There was nothing nasty in the lake, although it was bitterly cold after a cool, wet winter, and only the hardy went swimming - and then compared their hypothermic symptoms thereafter. I ventured in 3 times, for about 5 minutes apiece (after at least that long actually getting to the point of immersion - the cold bypassed the skin and went straight to the muscles, creating a deep, visceral cramp). The camp had several aluminium canoes, 17 footers, and a bit of a handful for an inexperienced canoeist, as I discovered fairly early on when I found myself in danger of being marooned on the far side of the lake (probably 1000 yards or so, really) because I couldn't keep the canoe turned into the wind to paddle back. I eventually solved that problem by towing it through the shallows to the closest point, climbing into the front, and just paddling doggedly across the lake, alternating counts of strokes and curses; I hope the boat was not a Baptist. A few times I went out with other people, much easier. One of the colonists had also brought with her a very nice wooden kayak, made by her husband. She was not a morning person, was never seen before 10 am, so she let me take it out in the mornings. So one morning I found myself sitting on a lake as the morning mist cleared, listening to the echo of the loon's cry mapping out the lake around me.

Work, oh yes, work. We had silent working hours from 9 am to 5 pm (with the exception of one hour for lunch) during which we were not only permitted but required to ignore each others' existence. Nothing better for a writer, for whom the threat of interruption can be crippling. Breaking deep concentration on a scene can be nearly painful. On the first day various people deployed themselves to various sunny spots with notebooks, but as the weather deteriorated, we tended to keep to our rooms. Meals were laid on, communal, in the lodge, breakfast at 8 am, lunch at 12, dinner at 6 pm; corn, chicken and macaroons (oh those macaroons) to die for. We ate at 2 large round tables, those of us who showed up for meals.
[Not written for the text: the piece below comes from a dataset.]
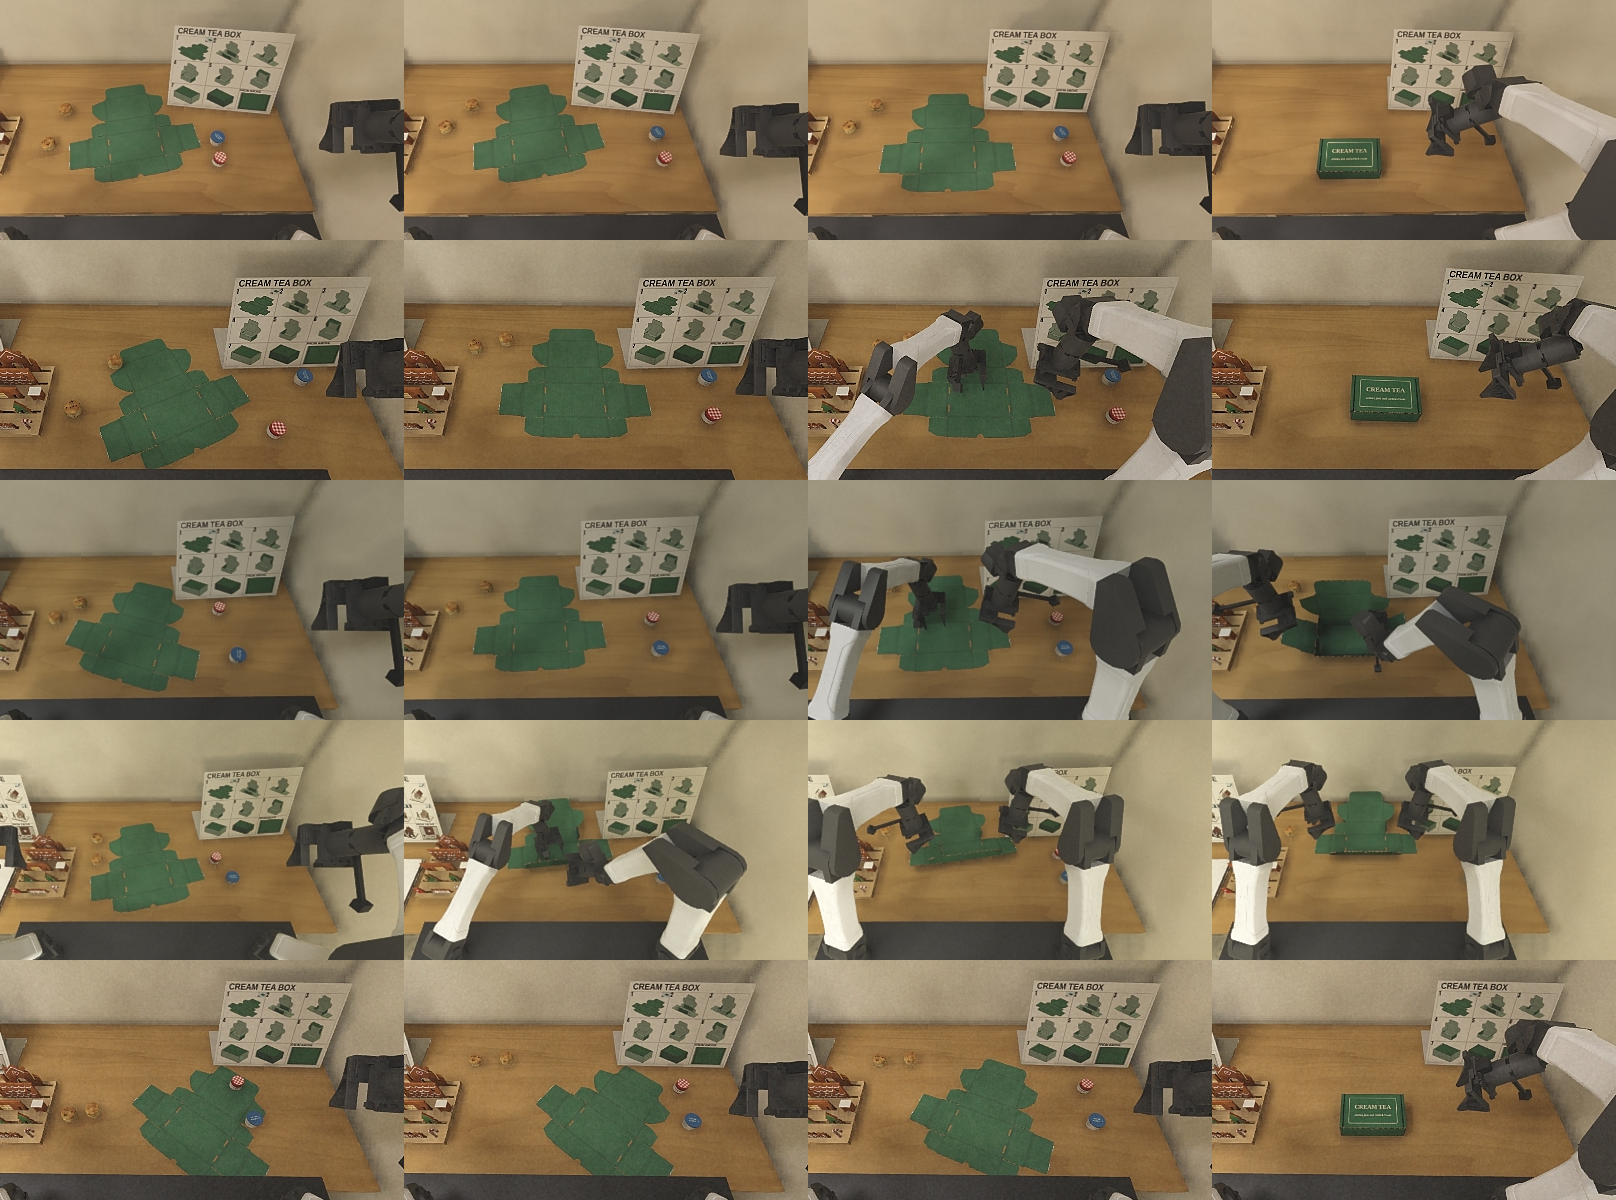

Some people were seldom seen outside happy hour (5 pm, in the one cabin we were allowed to have alcohol in). Others, like myself, were never seen at happy hour. I think there were only 2 people from outside Saskatchewan, and many of the colonists had been coming to these retreats for years. I had no sense of having to break into a closed circle; I just found myself on the periphery of a large, loose network of people who house-sat for each other, minded each other's pets and knew each other's stories from colony to colony; given time, I too will work myself into the collective lore! I am already plotting to go back next year. Writers predominated. First week there was a painter and a photographer, and second week, 2 more painters arrived. The visual artists occupied a huge fabric walled studio that looked like the full-grown offspring of a tent and a quonset hut, being was large enough to have a garage-sized roll-up door in the end. Sides and wall were translucent and we were given to understand the light on fine days was like daylight - but no one was allowed in there except on the artists' say so. We had no internet, no phone, there was a TV in the retreat house but it was never turned on, and while the occasional newspaper floated through, it was usually 2 days old and local. Evenings, when not writing, those of us in the retreat worked on a communal jigsaw puzzle. We had done three and a half by the time I had to leave, 2 days early, to get back to do a presentation at work. Didn't finish the book; did start making progress again, which I am going to have to fight to maintain, since I spent most of this evening summarizing presentations from a conference I attended just before going to the colony.